We see objects, because they either emit or reflect light. We visually identify objects by the pattern of light that they emit or reflect. We gather some portion of that light on a detector (our eyes). In interpreting the pattern, we implicitly assume that the light traveled in a straight line from the object to the detector.
Mirrors can produce real and virtual images by reflection. A flat
mirror only produces virtual images.
Light rays from the object reflect off the mirror before hitting a detector. For the detector, the apparent position of the object is behind the mirror. Let xo denote the perpendicular distance of the object from the mirror surface, and let xi denote the perpendicular distance of the image from this surface. If we let distances in front of the mirror be positive and distances behind the mirror be negative, then we have xo + xi = 0.
For mirrors, negative image distances are associated with virtual images and positive image distances are associated with real images.
For each ray θi = θr.
Multiple images can be formed by combinations of flat mirrors. In the picture to the right, light bouncing off one or both of the mirrors can reach the eye along three different paths. The detector sees three virtual images.

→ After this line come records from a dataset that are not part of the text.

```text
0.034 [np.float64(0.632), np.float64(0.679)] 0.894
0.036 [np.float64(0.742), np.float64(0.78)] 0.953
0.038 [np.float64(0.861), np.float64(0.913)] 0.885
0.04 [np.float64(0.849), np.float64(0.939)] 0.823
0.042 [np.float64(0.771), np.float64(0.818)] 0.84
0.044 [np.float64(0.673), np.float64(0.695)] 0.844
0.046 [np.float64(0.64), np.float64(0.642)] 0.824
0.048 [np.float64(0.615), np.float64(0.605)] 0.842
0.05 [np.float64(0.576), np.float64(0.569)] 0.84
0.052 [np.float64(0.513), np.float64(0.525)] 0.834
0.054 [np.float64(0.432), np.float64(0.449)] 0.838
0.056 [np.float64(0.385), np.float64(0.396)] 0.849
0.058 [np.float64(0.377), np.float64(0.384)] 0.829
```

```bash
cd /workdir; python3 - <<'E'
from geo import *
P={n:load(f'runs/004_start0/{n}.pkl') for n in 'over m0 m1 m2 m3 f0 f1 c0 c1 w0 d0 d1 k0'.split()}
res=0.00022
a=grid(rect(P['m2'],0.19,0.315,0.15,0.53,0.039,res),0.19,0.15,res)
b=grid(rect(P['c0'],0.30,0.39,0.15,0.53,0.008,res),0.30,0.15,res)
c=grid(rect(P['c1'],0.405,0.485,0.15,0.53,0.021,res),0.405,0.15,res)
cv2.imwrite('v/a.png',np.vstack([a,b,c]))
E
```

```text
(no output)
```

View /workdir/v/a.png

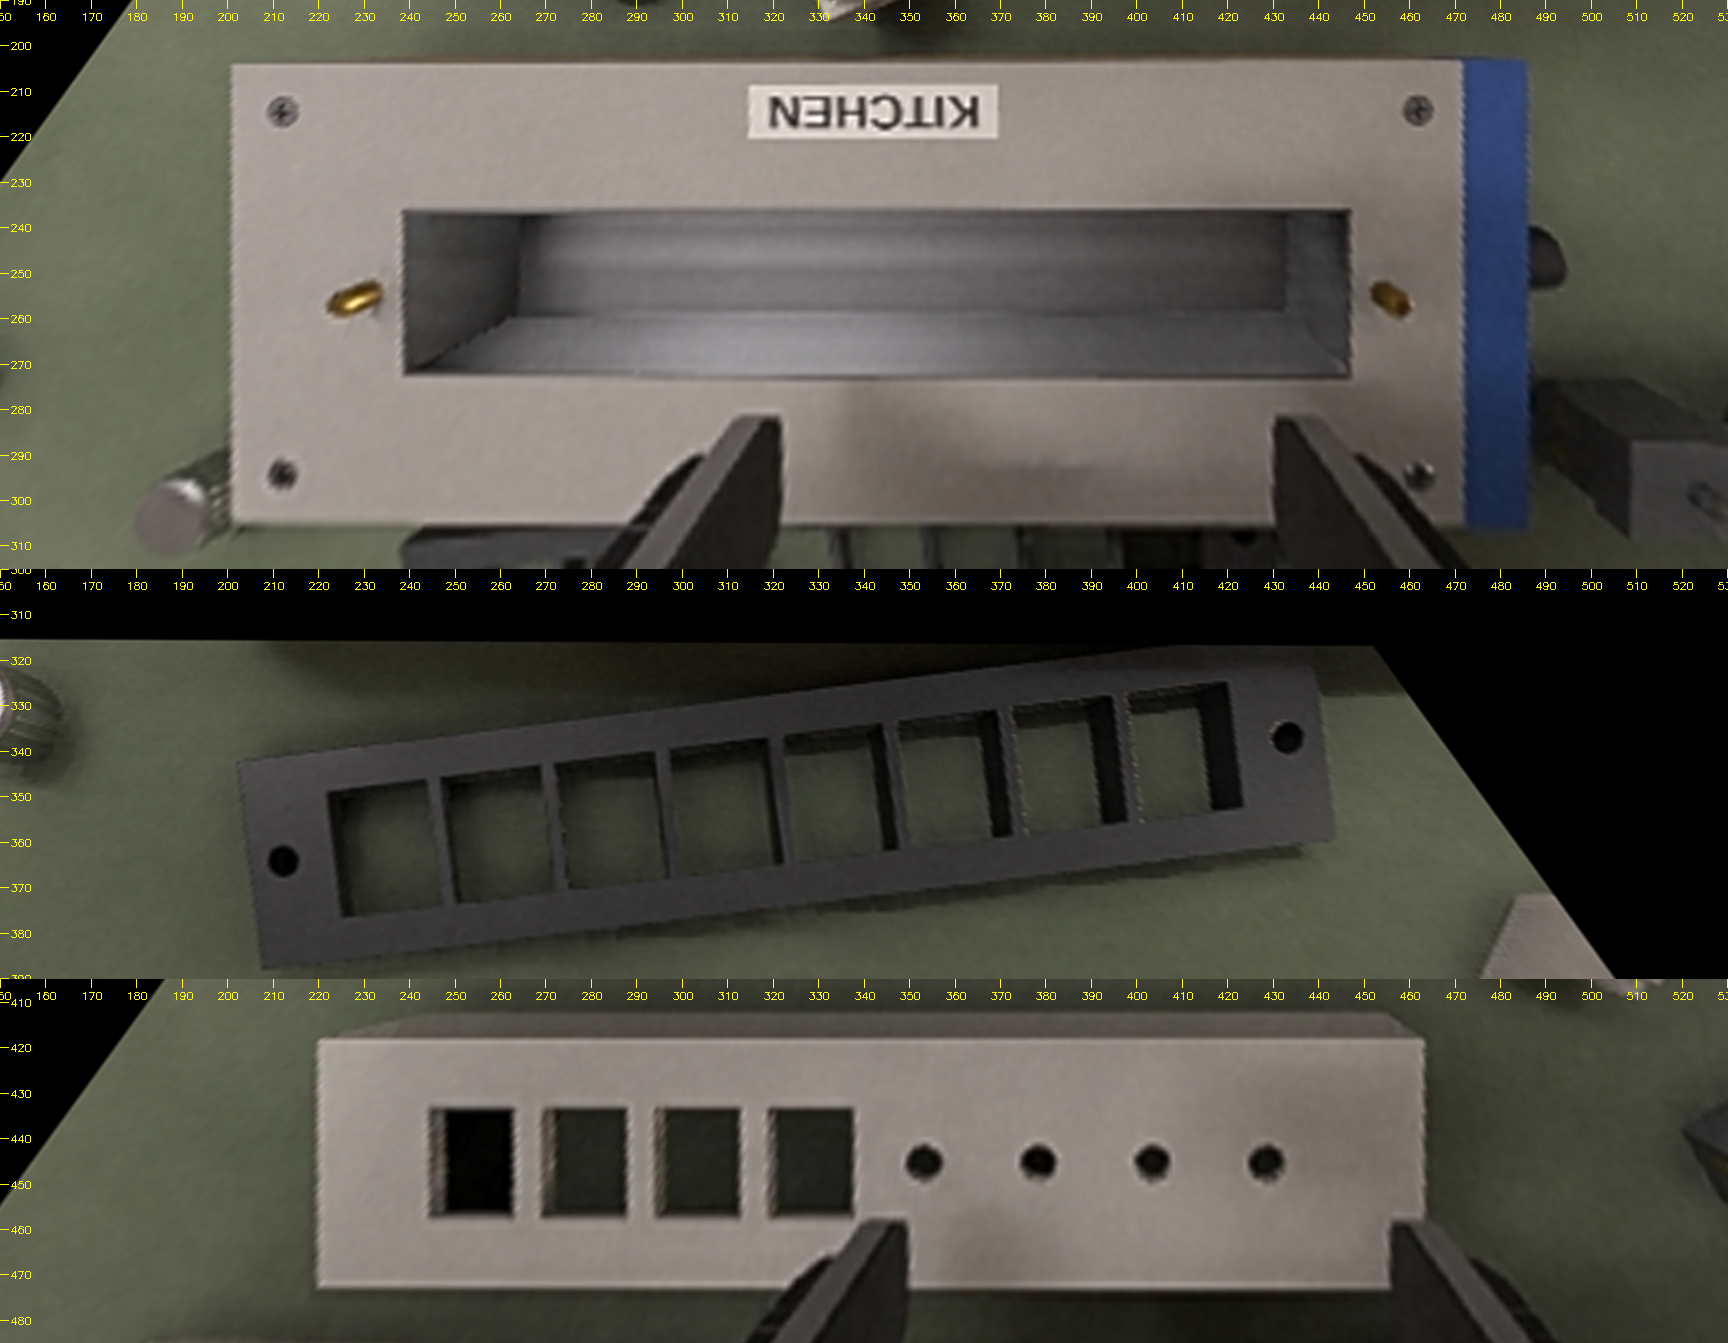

Determine the minimum height of a vertical, flat mirror in which a
person 5'10'' in height can see his or her full image.
The height of the mirror must be half the height of the person, in this case 2'11''.
Light rays from a distant star are nearly perfectly parallel to each other when they reach Earth. To produce a bright image of the star we want to gather as much light from the star as possible and bring it together in one spot, called a focus. A mirror with a parabolic surface can perfectly focus incoming light rays parallel to its axis. It produces a real image in the focal point of the parabola. A parabola is the locus of all points, which are equidistant from a line and a point (the focal point). All light rays from a distant source approaching the parabola parallel to its symmetry axis and reflecting from its surface have the same minimum travel time to the focal point of the parabola. By Fermat's principle light will therefore take all these paths, and the rays will come together at the focus.
A concave mirror with a spherical surface focuses light similarly to a parabolic mirror as long as the angle subtended by the spherical mirror section is small. A spherical mirror has a radius of curvature R and a focal length f = R/2. The focal length f is the distance between the focus and the surface of the mirror. The figure on the right compares a parabolic and a concave spherical surface with the same focal length f. Near the symmetry axis or optical axis the curves are nearly identical.
As long as all light rays stay close to and make small angles with the optical axis,
we can write down a simple formula for spherical mirrors relating object and
image distances and the radius of curvature and focal length. This formula
is valid in the paraxial approximation.
If an object is placed in front of a spherical mirror at an object distance xo, then an image is formed at an image distance xi, where xo and xi satisfy the mirror equation,
1/xo + 1/xi = 1/f = 2/R.
Sign conventions for the mirror equation:
xi is positive for a real image in front of the mirror surface, and xi is negative
for a virtual image behind the mirror surface.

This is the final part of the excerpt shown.